Instinctively Lexy looked behind her.

“I feel that same way myself—as if she was a ghost,” said Mrs. Royce solemnly. “Near three years ago, and her living only three miles off, an’ I’ve never set eyes on her again. I’ve never forgotten her, though, the sweet pretty young creature!”

“But why do you suppose she lives like that?”

Mrs. Royce came nearer.

“Miss Moran,” she said, “that doctor is crazy. I’m not the only one to say it. He’s as crazy—hush, now! Here’s that poor young man!”

The “poor young man” came into the room, with that very nice smile of his.

“Good morning!” he said. “I say, I’m sorry I didn’t wait for you a bit longer, Miss Moran.”

“I’m glad you didn’t,” said Lexy. “I’d have felt awfully guilty.”

“I went out to telephone,” he explained. “Thought I’d tell Muriel I was here, you know; but they have no telephone. Dashed odd, isn’t it, for a doctor not to have a telephone in the house?”

“I don’t think he’s a real doctor—a physician, I mean,” said Lexy. She glanced around and saw that Mrs. Royce had gone. Springing up, she crossed the room to Captain Grey. “Has Mrs. Royce—has any one said anything to you?” she asked, almost in a whisper.

“No!” answered the young man, startled. “Why? What’s up?”

“Mrs. Royce says—I suppose I really ought to tell you.”

“No doubt about it!”

“Mrs. Royce says Dr. Quelton is crazy!”

Captain Grey took the news very coolly. Lexy observed that he suppressed a smile.

“Oh, that!” he said. “But you know, Miss Moran, in these little villages any one who’s at all out of the ordinary is called crazy. I’ve noticed it before. I can soon find out for myself, though, can’t I? I thought, if you didn’t want me this morning, I’d go over there—pay a call, you know. I understand it’s three miles from here, so I shouldn’t be very long. I’d come back here for lunch.”

“But, Captain Grey, you mustn’t think I expect you to—”

“It’s not that,” he said. “Only you said you’d let me help you in your little job, and I want to!” He smiled down at her. “So,” he said, “I’ll be back for lunch;” and off he went.

Lexy went to the window and looked out. She saw Captain Grey striding off up the muddy road, perfectly indifferent to the rain, and curiously elegant, in spite of his wet weather clothes. She was thinking of him with great friendliness and appreciation; but she was not thinking of him in the least as Mrs. Royce imagined she was thinking.

Mrs. Royce stood in the doorway, watching Lexy watch Captain Grey, smiling and even beaming with benevolence; but she would have been disappointed if she had suspected what was in Lexy’s head.

“He’s awfully nice,” thought Lexy, “and awfully handsome, and I’m certain that he’s absolutely trustworthy and honorable, but—”

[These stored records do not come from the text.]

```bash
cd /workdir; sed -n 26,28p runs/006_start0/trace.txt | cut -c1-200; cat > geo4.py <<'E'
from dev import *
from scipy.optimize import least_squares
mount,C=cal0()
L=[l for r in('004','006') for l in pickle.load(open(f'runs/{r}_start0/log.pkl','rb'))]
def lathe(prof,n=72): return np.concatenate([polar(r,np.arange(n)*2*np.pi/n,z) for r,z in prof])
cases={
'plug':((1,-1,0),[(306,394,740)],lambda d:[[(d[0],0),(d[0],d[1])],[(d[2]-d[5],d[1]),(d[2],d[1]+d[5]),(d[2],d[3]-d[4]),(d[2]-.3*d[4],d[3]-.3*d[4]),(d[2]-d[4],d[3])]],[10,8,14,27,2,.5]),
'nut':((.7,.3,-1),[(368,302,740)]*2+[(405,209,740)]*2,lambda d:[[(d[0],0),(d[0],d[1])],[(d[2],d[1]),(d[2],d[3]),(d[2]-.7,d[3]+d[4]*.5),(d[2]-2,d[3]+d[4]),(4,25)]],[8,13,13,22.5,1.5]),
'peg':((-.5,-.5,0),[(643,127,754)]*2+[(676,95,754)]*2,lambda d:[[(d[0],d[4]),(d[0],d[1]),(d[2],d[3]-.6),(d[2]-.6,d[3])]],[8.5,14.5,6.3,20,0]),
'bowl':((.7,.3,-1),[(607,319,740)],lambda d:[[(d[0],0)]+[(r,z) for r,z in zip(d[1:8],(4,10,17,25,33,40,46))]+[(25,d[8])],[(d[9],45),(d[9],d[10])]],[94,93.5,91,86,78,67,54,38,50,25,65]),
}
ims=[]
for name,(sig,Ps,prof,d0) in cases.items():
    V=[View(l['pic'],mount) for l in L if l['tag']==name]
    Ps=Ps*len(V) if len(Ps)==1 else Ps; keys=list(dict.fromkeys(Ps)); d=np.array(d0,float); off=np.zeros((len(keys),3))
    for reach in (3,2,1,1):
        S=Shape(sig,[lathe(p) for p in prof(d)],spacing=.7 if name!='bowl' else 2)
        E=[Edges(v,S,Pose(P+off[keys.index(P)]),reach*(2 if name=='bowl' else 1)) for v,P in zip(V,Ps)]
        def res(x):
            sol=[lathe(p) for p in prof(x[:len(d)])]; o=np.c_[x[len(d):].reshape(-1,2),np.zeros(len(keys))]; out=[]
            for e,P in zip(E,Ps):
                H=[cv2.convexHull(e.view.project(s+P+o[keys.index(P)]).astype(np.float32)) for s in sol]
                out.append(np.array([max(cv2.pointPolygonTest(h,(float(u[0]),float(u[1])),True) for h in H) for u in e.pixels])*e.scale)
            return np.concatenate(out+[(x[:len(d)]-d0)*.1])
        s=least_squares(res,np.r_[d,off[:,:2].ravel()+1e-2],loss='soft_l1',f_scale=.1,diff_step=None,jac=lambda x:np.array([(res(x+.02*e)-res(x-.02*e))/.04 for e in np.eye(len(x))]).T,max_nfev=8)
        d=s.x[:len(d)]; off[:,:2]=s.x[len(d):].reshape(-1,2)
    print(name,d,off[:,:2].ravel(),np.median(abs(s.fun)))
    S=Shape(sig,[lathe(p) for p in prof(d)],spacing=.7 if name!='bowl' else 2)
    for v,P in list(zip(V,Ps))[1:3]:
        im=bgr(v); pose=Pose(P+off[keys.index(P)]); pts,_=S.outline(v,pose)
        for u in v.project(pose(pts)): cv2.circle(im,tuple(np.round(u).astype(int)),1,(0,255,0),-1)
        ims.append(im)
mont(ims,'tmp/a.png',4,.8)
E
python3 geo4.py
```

But somehow he wasn’t to be compared to Mr. Houseman. She knew practically nothing about Mr. Houseman. She had talked with him for five or ten minutes in the park, and his conversation had been entirely about Caroline Enderby. He had shown himself to be quick-tempered and sadly lacking in patience. He had written Lexy a stiff, offended, boyish letter, and then he had disappeared. There was no sensible reason in the world why she should think of him as she did, no reason why she should hope so much to see him again; but she did.

“Well, now!” said Mrs. Royce, at last. “You’ll be wanting a nice quiet place for your writing.”

“Writing!” said Lexy. “I never—” She stopped herself just in time, remembering her shocking falsehood of the night before. “I never care much where I write,” she ended.

“Well, I’ve fixed up the sewing room for you,” said Mrs. Royce. “I’ve put a nice strong table in there with drawers, where you can keep your papers an’ all.”

“You’re a dear!” said Lexy warmly.

She said this because she thought it, and without the least calculation. She liked Mrs. Royce, and when she liked people she told them so. That was what made people love her.

Mrs. Royce was completely won.

“I’m real glad to do it for you,” she said. “I won’t bother you, neither, while you’re working. I know how it is with writing. My cousin, now—her husband was writing for the movies, an’ he was that upset if he was disturbed!”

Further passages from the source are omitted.